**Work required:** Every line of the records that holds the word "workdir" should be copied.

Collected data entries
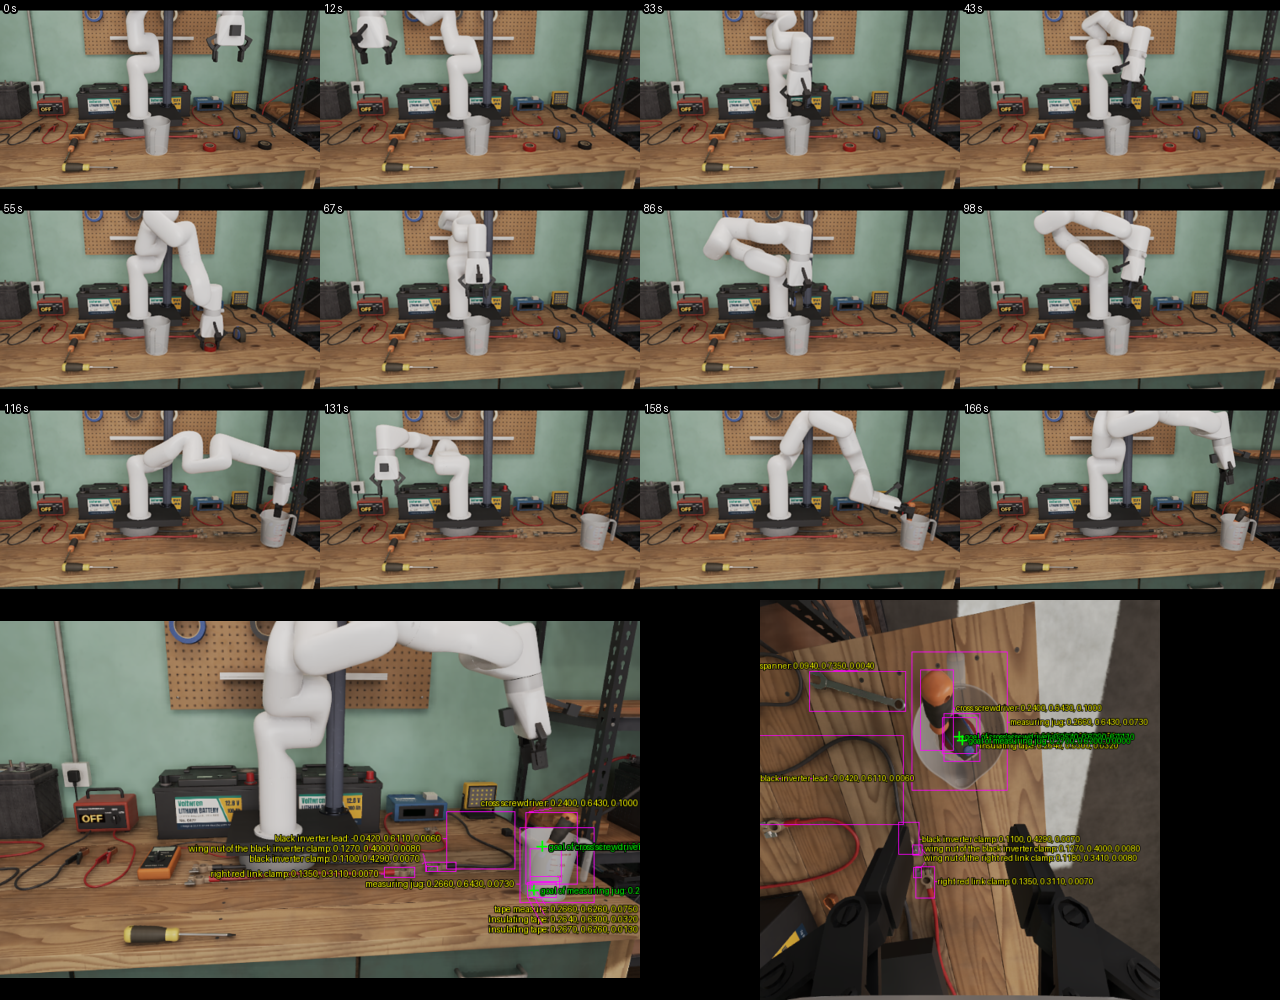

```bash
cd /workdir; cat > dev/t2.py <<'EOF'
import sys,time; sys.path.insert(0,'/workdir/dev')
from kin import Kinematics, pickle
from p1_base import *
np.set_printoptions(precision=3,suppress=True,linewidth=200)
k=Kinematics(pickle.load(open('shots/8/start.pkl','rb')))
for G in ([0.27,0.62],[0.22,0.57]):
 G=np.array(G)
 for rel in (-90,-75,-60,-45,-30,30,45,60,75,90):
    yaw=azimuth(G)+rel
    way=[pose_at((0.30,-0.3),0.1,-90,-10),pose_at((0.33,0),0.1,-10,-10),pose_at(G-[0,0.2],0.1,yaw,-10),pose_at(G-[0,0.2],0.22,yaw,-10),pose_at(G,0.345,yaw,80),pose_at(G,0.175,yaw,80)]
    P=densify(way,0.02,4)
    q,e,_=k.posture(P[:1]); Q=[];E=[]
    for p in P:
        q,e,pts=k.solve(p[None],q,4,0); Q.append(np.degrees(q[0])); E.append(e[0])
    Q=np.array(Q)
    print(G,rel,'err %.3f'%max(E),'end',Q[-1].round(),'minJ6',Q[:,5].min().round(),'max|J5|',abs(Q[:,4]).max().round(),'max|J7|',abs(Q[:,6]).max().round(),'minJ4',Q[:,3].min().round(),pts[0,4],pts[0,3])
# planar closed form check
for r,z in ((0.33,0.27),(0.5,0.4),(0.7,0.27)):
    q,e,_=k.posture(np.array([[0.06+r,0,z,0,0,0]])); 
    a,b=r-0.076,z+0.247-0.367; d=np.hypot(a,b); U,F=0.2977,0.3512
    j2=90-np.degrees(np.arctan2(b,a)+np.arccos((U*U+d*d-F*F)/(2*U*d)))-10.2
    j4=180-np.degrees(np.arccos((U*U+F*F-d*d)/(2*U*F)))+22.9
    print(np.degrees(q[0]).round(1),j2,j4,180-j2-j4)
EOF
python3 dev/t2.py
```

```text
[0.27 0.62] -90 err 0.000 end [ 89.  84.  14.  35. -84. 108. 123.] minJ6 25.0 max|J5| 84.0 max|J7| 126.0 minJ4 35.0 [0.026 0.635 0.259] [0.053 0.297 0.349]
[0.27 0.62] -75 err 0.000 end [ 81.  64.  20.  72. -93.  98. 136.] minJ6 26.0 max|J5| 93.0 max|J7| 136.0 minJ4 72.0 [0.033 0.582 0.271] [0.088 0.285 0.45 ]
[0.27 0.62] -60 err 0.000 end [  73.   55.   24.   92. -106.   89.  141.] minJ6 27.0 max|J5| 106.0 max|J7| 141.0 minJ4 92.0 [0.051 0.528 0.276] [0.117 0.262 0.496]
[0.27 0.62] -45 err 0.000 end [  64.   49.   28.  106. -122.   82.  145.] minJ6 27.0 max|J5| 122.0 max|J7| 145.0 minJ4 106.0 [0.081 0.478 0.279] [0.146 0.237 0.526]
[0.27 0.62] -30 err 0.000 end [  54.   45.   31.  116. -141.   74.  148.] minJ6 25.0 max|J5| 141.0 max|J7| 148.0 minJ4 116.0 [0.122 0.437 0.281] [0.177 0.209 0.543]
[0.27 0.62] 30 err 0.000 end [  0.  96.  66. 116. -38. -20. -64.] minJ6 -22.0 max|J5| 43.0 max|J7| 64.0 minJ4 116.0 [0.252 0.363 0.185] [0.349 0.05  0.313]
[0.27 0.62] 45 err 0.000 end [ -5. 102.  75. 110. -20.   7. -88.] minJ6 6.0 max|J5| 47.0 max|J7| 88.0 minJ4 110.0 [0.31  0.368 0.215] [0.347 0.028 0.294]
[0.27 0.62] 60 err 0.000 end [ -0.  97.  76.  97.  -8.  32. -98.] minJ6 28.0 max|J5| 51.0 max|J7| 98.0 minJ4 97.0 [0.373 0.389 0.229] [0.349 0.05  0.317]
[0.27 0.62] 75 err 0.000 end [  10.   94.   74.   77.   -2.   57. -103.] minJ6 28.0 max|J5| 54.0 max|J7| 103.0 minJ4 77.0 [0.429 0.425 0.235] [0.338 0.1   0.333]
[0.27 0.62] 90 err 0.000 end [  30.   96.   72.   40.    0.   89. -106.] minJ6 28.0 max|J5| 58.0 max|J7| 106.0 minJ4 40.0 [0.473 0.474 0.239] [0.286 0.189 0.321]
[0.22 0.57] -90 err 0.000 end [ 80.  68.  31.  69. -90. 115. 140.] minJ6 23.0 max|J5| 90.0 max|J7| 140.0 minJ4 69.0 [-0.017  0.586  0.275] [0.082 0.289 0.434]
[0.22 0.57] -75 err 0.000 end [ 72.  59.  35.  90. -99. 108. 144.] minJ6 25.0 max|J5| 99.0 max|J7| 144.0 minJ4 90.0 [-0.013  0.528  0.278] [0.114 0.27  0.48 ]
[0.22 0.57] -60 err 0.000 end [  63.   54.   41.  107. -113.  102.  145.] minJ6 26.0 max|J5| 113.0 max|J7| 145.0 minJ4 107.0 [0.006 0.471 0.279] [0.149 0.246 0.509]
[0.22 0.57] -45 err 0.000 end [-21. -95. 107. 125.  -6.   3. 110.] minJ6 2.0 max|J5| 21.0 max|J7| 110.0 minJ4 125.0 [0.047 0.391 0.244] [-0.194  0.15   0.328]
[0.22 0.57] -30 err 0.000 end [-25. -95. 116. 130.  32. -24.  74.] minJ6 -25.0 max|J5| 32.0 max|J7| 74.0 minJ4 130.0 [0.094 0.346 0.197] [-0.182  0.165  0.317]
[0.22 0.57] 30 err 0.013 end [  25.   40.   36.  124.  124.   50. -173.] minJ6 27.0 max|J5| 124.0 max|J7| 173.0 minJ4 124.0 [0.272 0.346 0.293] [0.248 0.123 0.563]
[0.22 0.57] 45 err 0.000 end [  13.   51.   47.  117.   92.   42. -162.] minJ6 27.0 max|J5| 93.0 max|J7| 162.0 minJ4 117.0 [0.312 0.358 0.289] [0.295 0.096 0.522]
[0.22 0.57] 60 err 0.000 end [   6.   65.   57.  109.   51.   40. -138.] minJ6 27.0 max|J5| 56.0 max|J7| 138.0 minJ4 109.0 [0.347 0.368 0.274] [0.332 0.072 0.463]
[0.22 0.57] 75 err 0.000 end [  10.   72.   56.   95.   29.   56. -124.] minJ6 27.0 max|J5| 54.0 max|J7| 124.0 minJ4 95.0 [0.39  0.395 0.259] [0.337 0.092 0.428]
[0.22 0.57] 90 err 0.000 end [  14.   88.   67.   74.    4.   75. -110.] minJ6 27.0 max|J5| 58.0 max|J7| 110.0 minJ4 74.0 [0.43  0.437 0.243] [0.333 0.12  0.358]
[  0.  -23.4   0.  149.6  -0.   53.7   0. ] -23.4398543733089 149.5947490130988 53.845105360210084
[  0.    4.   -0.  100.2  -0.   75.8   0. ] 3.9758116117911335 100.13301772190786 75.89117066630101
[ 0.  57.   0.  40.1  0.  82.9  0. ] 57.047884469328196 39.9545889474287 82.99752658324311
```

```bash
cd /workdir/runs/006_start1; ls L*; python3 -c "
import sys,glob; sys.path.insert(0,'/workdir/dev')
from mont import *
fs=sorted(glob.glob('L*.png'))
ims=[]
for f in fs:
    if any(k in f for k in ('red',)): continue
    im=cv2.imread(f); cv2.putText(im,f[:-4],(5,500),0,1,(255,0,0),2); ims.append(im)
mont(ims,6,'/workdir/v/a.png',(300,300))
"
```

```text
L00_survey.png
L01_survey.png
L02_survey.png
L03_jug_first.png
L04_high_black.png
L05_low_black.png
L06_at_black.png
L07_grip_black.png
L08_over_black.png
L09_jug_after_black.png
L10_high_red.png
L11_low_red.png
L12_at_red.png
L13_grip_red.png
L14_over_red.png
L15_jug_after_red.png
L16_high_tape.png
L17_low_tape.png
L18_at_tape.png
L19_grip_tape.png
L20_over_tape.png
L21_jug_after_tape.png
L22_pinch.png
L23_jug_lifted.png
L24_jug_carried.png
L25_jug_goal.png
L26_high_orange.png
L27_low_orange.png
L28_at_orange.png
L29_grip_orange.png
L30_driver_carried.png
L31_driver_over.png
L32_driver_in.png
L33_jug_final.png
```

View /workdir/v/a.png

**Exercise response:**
cd /workdir; cat > dev/t2.py <<'EOF'
import sys,time; sys.path.insert(0,'/workdir/dev')
cd /workdir/runs/006_start1; ls L*; python3 -c "
import sys,glob; sys.path.insert(0,'/workdir/dev')
mont(ims,6,'/workdir/v/a.png',(300,300))
View /workdir/v/a.png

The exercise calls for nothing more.